By Joshua Partlow and David A. Fahrenthold

OSSINING, N.Y. — For nearly two decades, the Trump Organization has relied on a roving crew of Latin American employees to build fountains and waterfalls, sidewalks and rock walls at the company’s winery and its golf courses from New York to Florida.

Other employees at Trump clubs were so impressed by the laborers — who did strenuous work with heavy stone — that they nicknamed them “Los Picapiedras,” Spanish for “the Flintstones.”

For years, their ranks have included workers who entered the United States illegally, according to two former members of the crew. Another employee, still with the company, said that remains true today.

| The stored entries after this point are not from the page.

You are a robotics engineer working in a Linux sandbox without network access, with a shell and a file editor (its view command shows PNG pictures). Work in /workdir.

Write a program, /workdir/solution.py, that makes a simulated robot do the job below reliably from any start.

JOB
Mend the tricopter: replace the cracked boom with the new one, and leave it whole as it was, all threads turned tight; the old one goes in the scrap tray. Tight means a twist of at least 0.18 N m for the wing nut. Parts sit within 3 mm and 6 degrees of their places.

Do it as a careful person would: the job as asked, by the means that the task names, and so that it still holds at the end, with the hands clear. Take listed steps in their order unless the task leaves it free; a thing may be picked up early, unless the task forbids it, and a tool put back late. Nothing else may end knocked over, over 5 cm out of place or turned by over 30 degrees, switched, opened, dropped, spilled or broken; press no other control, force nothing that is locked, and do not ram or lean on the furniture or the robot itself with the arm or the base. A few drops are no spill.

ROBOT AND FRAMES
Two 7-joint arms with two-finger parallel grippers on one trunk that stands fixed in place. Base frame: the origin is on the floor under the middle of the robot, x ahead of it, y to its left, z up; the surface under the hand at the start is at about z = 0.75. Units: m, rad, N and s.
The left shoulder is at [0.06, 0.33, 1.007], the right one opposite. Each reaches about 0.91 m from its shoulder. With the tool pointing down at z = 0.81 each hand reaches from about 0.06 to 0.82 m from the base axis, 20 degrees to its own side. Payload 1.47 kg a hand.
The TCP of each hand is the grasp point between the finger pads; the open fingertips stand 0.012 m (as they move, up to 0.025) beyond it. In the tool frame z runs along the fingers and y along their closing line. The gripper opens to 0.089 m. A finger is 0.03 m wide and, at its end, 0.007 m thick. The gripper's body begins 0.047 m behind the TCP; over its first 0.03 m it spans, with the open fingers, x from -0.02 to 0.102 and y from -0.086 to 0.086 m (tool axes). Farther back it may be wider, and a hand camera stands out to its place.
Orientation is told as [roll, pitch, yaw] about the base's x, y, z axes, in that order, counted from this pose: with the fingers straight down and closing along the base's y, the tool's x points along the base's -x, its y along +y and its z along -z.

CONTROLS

President Trump “doesn’t want undocumented people in the country,” said one worker, Jorge Castro, a 55-year-old immigrant from Ecuador without legal status who left the company in April after nine years. “But at his properties, he still has them.”

Castro said he worked on seven Trump properties, most recently Trump’s golf club in Northern Virginia. He provided The Washington Post with several years of his pay stubs from Trump’s construction company, Mobile Payroll Construction LLC, as well as photos of him and his colleagues on Trump courses and text messages he exchanged with his boss, including one in January dispatching him to “Bedminster,” Trump’s New Jersey golf course.

Another immigrant who worked for the Trump construction crew, Edmundo Morocho, said he was told by a Trump supervisor to buy fake identity documents on a New York street corner. He said he once hid in the woods of a Trump golf course to avoid being seen by visiting labor union officials.

The hiring practices of the little-known Trump business unit are the latest example of the chasm between the president’s derisive rhetoric about immigrants and his company’s long-standing reliance on workers who cross the border illegally.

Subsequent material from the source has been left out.